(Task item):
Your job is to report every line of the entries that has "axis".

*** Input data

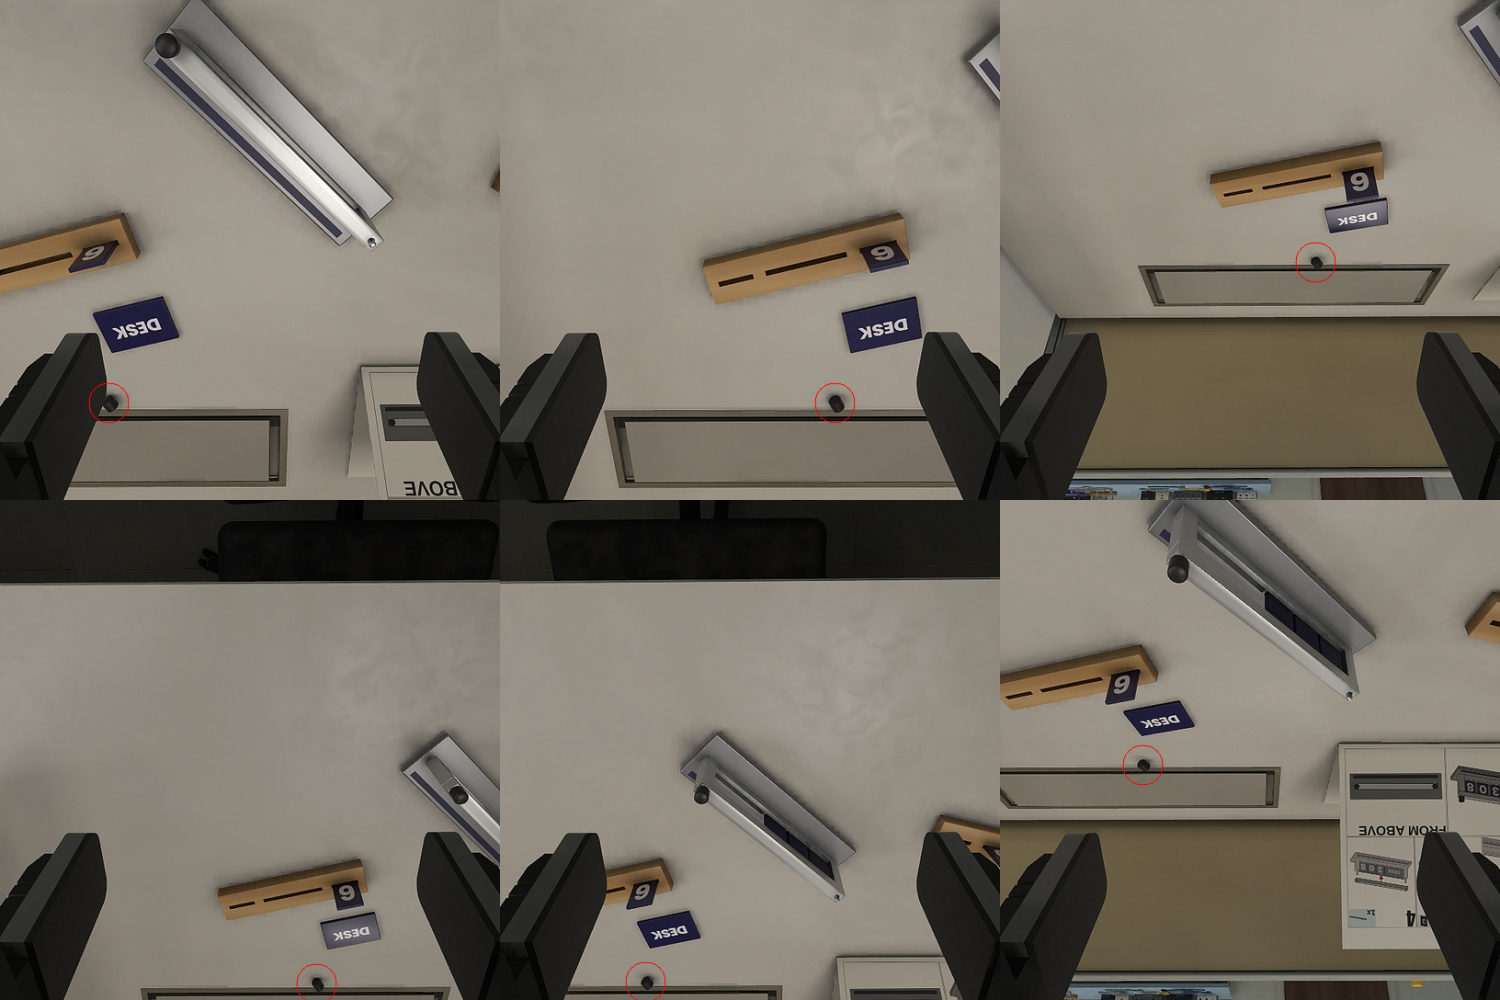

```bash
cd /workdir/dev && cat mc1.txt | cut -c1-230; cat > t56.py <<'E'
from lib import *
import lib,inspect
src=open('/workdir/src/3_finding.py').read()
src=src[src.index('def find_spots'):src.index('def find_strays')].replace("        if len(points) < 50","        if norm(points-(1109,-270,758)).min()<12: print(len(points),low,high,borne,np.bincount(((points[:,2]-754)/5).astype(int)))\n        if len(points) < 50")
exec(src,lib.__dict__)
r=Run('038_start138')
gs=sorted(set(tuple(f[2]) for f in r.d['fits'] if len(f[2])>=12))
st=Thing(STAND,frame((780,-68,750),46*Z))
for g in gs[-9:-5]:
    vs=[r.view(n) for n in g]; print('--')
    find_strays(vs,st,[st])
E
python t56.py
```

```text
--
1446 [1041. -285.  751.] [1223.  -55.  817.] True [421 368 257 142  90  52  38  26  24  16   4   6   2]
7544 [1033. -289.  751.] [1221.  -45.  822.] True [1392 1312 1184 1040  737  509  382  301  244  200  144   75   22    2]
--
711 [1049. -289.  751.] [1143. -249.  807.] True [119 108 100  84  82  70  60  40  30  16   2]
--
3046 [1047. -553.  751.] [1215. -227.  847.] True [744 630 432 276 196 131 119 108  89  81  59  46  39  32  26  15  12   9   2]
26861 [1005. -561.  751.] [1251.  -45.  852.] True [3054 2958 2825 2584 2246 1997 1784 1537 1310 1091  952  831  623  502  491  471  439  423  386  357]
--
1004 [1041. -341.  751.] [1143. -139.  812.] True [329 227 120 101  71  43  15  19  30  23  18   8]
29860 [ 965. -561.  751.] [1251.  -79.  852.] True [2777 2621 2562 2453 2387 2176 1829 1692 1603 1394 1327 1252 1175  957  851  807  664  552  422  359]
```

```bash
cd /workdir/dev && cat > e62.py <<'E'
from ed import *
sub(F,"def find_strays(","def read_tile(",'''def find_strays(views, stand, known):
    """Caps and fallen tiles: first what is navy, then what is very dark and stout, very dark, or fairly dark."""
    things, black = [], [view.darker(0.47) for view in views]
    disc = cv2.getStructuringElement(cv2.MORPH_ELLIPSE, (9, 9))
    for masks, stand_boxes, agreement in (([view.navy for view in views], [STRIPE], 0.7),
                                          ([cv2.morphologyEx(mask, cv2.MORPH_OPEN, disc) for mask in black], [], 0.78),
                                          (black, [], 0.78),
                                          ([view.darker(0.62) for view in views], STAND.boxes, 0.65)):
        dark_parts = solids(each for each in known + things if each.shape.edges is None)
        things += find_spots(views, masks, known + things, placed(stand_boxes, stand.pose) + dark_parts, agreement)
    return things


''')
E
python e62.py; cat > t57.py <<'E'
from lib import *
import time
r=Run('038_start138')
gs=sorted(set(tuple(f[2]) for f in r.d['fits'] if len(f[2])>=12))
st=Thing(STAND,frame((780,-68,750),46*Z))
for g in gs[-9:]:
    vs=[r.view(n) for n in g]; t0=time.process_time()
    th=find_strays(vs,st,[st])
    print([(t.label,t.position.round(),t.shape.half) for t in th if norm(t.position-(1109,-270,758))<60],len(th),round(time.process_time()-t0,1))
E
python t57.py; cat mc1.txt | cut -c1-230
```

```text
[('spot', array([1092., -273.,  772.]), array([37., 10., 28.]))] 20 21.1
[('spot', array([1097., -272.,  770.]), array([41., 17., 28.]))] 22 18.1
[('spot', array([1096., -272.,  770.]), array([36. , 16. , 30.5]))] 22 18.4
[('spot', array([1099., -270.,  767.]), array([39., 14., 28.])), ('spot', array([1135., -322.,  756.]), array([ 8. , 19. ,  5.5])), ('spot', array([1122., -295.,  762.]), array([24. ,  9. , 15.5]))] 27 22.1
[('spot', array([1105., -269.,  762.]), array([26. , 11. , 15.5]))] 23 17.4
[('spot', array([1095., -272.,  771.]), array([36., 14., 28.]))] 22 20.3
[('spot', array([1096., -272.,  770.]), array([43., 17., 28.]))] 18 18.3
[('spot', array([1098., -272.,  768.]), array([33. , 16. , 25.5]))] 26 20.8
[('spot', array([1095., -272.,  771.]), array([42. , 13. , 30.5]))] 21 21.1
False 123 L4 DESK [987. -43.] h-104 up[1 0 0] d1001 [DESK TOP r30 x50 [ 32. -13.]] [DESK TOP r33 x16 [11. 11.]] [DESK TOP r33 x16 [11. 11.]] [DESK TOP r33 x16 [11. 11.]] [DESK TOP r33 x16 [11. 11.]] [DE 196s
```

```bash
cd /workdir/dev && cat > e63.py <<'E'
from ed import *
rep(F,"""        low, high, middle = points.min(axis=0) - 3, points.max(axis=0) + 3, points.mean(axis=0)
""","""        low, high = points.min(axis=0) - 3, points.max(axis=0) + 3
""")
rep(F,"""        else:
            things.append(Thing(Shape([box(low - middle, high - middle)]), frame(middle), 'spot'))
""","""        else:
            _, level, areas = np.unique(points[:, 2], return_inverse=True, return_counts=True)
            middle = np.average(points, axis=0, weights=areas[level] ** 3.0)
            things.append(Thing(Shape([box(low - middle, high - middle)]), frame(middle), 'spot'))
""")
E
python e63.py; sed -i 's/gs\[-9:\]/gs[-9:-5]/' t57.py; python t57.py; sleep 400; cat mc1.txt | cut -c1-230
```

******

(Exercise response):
rep(F,"""        low, high, middle = points.min(axis=0) - 3, points.max(axis=0) + 3, points.mean(axis=0)
""","""        low, high = points.min(axis=0) - 3, points.max(axis=0) + 3
            middle = np.average(points, axis=0, weights=areas[level] ** 3.0)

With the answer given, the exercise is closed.